New Castle News

Closer Look

January 29, 2014

Unemployment change cut off benefits for thousands

HARRISBURG — Millions of dollars in road and bridge projects are jamming the state’s construction calendar, but a trade group warns there may not be enough workers unless the Legislature corrects an unemployment reform passed in 2012.

The reform cracked down on workers who make all their money in a few months, then collect unemployment during the rest of the year.

Under the new law, workers earning more than 49.5 percent of their annual income during one three-month period are ineligible for unemployment. The previous cap was 62 percent — a limit that few people ever reached.

The change eliminated benefits for 41,000 workers, said Sara Goulet, a spokeswoman for the Pennsylvania Department of Labor and Industry.

Most of those affected didn’t realize it until they tried to collect unemployment this winter, even though the law took effect last year, said Jason Wagner, director of governmental relations for the Associated Pennsylvania Constructors, a trade group for engineers and road builders.

Now contractors wonder if those workers — whose overtime last summer put them over the threshold — will be forced to find other jobs and won’t be around when construction season starts.

“There is a big concern about retaining employees,” said Wagner, especially as the transportation bill signed last fall pours $220 million into road and bridge projects for 2014. In five years, annual spending on roads and bridges is expected to be $1.5 billion, according to the state department of transportation.

A fix to the unemployment benefit problem is headed to the Senate Labor and Industry Committee. The proposal would provide relief for workers made ineligible for unemployment because of their overtime, said Sen. John Gordner, R-Columbia County, who was prime sponsor of the original reform legislation.

That remedy will affect 2,000 to 3,000 workers and cost the unemployment pool $25 million to $30 million per year, Gordner said.

The 2012 reforms were meant to put the state’s unemployment system on stronger footing, he noted. Before the law, Pennsylvania paid the second-highest amount of benefits of any state because of its “relaxed” eligibility rules, he said. The state’s unemployment trust fund was insolvent and owed more than $3 billion to the federal unemployment trust fund, he said.

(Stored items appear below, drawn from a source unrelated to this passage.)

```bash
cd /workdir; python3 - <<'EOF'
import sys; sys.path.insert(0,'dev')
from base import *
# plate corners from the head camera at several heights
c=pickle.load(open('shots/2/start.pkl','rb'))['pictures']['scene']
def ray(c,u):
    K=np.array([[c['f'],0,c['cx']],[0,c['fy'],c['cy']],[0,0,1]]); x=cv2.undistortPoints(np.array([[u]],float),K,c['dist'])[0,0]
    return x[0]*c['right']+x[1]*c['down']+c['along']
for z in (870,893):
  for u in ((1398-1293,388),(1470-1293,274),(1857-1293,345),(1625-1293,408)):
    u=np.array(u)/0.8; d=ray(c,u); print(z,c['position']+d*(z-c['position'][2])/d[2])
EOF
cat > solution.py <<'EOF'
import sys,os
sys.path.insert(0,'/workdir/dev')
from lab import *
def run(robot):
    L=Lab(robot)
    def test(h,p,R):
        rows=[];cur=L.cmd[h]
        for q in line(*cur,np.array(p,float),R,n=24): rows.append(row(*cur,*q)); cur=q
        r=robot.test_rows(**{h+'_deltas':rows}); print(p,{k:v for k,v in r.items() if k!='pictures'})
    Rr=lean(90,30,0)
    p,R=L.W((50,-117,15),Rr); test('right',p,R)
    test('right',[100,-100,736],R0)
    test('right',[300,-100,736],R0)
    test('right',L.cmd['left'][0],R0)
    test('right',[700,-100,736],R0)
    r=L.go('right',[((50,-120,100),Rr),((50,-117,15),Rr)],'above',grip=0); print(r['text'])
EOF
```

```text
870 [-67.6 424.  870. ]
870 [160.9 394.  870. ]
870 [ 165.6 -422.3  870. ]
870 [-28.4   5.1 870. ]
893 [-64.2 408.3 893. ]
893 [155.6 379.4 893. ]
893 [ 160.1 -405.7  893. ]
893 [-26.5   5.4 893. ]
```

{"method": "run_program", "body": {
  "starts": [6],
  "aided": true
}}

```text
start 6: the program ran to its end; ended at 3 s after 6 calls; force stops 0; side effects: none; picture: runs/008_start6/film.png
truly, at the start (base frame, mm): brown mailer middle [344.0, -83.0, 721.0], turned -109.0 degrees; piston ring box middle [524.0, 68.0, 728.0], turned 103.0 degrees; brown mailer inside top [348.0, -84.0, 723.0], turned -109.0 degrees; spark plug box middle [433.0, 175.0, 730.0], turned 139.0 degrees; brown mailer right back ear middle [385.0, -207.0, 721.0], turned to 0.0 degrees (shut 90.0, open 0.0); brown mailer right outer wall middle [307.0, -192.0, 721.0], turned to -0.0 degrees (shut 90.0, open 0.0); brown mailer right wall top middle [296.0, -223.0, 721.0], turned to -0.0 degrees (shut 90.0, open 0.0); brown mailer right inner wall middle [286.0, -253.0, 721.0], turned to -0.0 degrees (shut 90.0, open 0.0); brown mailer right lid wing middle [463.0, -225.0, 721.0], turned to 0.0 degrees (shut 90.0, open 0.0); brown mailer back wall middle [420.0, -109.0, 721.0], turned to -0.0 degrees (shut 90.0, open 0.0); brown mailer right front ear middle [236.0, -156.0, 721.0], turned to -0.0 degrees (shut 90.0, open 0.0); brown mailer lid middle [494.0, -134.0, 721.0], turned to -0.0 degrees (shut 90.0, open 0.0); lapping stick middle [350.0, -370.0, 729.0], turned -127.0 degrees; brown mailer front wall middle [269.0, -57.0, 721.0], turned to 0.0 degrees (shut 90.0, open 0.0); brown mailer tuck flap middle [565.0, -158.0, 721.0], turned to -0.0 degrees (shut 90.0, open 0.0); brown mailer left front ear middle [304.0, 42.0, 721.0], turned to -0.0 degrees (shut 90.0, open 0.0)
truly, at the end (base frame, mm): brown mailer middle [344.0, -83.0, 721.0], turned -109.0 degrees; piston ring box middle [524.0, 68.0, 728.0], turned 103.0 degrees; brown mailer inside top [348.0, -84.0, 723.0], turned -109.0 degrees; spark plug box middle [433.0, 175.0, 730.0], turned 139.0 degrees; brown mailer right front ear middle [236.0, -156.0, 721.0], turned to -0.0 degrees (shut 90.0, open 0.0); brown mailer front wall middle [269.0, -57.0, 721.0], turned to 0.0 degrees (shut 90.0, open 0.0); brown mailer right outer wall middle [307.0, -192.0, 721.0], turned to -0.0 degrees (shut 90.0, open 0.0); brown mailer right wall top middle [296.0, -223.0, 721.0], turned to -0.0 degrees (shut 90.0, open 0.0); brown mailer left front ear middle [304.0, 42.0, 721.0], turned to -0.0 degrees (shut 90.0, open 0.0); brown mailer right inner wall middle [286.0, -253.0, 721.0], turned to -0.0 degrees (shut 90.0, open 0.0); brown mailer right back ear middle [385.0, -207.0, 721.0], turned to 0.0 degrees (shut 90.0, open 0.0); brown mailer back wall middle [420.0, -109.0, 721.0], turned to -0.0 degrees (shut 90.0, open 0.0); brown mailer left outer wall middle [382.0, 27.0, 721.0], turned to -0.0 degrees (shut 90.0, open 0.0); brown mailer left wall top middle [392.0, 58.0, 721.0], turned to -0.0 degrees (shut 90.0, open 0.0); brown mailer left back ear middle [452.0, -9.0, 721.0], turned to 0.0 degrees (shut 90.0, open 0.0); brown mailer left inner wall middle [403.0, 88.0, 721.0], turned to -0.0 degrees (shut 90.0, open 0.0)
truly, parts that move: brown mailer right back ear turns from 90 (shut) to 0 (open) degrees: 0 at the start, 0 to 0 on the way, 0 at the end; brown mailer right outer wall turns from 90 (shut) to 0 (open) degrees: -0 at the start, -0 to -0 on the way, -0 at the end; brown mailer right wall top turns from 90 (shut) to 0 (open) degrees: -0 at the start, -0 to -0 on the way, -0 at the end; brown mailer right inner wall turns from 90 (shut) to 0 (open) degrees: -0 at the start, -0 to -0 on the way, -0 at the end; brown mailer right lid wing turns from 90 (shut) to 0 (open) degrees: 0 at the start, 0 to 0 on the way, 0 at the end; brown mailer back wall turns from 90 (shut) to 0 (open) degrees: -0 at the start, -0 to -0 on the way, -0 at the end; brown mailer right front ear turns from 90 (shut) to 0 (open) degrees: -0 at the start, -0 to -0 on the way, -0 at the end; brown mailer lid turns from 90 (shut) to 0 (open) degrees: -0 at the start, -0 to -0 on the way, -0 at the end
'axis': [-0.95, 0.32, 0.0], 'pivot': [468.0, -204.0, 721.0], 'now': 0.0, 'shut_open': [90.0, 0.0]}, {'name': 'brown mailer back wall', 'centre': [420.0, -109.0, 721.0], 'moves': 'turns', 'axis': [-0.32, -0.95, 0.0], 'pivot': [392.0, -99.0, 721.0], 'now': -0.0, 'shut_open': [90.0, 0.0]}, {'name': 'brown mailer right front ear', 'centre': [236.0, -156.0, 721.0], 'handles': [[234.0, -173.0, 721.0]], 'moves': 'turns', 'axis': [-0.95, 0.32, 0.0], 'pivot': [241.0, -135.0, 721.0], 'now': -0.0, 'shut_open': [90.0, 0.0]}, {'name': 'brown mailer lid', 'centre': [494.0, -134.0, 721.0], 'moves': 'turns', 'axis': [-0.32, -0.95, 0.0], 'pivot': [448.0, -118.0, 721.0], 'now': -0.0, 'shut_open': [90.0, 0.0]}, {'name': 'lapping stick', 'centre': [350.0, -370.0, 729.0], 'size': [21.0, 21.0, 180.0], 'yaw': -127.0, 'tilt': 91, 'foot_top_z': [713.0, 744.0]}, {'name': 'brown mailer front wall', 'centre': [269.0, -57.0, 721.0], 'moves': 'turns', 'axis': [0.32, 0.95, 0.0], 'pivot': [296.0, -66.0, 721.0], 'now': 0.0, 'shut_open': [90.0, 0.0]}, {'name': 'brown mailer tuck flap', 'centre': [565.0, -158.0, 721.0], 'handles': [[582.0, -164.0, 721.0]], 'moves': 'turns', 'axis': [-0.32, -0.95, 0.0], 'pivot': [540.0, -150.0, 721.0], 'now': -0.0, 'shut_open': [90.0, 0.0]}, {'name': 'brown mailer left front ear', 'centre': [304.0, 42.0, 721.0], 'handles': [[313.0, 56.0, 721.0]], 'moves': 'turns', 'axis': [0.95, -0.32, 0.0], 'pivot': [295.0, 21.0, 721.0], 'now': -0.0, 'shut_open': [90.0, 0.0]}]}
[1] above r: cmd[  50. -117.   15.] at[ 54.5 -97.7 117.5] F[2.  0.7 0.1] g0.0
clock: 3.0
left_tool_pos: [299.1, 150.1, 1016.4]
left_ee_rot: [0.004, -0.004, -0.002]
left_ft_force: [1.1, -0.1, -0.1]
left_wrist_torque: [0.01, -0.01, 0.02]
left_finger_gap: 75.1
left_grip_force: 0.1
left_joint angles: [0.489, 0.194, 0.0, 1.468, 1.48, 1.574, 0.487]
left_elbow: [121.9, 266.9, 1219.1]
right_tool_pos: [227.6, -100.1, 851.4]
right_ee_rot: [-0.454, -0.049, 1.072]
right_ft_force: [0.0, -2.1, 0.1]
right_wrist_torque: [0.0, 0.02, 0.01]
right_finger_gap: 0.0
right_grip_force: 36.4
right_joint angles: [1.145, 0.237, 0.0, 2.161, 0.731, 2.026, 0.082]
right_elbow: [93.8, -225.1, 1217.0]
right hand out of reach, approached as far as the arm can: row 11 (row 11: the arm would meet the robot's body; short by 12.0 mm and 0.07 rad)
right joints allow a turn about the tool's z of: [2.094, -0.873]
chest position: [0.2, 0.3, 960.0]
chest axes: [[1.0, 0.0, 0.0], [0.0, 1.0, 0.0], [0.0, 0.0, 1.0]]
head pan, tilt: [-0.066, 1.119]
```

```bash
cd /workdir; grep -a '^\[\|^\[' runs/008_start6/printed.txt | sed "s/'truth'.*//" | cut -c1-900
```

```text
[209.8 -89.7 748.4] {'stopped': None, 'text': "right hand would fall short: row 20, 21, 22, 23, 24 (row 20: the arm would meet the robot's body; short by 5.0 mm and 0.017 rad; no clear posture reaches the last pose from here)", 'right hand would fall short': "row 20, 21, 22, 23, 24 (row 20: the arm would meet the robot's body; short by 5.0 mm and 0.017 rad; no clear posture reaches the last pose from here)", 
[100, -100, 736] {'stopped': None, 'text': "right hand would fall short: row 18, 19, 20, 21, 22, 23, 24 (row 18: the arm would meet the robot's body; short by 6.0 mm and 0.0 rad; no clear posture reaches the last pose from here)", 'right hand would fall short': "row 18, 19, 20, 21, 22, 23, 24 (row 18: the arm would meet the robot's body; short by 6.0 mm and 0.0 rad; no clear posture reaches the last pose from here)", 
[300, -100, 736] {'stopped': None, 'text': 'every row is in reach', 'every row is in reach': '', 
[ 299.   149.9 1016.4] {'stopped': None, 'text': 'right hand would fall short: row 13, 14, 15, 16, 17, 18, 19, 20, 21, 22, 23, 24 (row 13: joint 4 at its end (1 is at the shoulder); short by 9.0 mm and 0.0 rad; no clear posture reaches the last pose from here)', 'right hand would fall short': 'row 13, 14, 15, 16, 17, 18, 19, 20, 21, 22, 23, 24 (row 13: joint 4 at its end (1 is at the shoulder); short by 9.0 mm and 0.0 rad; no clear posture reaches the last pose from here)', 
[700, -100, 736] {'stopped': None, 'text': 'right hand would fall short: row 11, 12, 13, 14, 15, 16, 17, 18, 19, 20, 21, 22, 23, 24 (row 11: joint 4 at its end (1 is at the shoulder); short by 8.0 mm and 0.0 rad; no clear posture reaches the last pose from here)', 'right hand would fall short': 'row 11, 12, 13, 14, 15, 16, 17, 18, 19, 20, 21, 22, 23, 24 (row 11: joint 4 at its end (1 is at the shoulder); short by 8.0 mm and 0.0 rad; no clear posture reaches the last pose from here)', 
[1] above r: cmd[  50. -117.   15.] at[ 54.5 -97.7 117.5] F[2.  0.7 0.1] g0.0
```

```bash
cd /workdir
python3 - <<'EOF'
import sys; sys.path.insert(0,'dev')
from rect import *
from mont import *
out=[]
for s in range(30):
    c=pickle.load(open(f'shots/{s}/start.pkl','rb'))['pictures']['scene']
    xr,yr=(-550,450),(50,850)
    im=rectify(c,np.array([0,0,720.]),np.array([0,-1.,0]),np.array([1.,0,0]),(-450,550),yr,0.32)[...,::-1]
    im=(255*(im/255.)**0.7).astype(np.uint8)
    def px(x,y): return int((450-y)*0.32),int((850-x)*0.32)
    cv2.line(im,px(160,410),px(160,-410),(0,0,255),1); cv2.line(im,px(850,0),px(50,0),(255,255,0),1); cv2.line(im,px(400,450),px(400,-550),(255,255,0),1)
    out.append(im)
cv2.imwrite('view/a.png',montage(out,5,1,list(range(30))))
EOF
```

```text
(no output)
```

“The unemployment compensation system was set up originally to cover workers as a bridge in between different jobs,” he said. “It was never intended to be a cyclical program for seasonal workers to tap into each and every year.”

Reform had been discussed since 2007, he said, but the system’s problems weren’t resolved until 2012. With the new rules, he said, the trust fund is expected to be solvent again by 2019.

Goulet said changes preventing seasonal workers from collecting the benefits were intended to make the system fairer. “Teachers don’t collect unemployment in the summer,” Goulet noted.

But the rule devastates the road industry, in which workers log long hours throughout the summer to meet PennDOT deadlines, Wagner said. Without a solution, those workers will drift to other jobs or perhaps refuse to put in the overtime necessary to meet deadlines during the summer.

Frank Telesz, business manager of IBEW Local 712, which represents members in Beaver, Lawrence, Mercer and Crawford counties, noted that workers hope to never be laid off.

Those forced to cope with the new unemployment rule could start tallying how much they’re earning during the summer, to avoid tripping the limit later in the year.

“People are smart enough that they are going to calculate how much they can make,” Telesz said.

In addition to road workers, others affected by the change include those who work on maintenance crews and are summoned to work in power plants or factories during shutdowns. Those emergency jobs can mean running up huge amounts of overtime to get the plants back online, Telesz said.

In one union local, 240 of 450 members were ruled ineligible for unemployment because of the change.

“It’s the most bizarre thing they’ve ever done,” said Frank Sirianni, president of the Pennsylvania Building and Trades Council.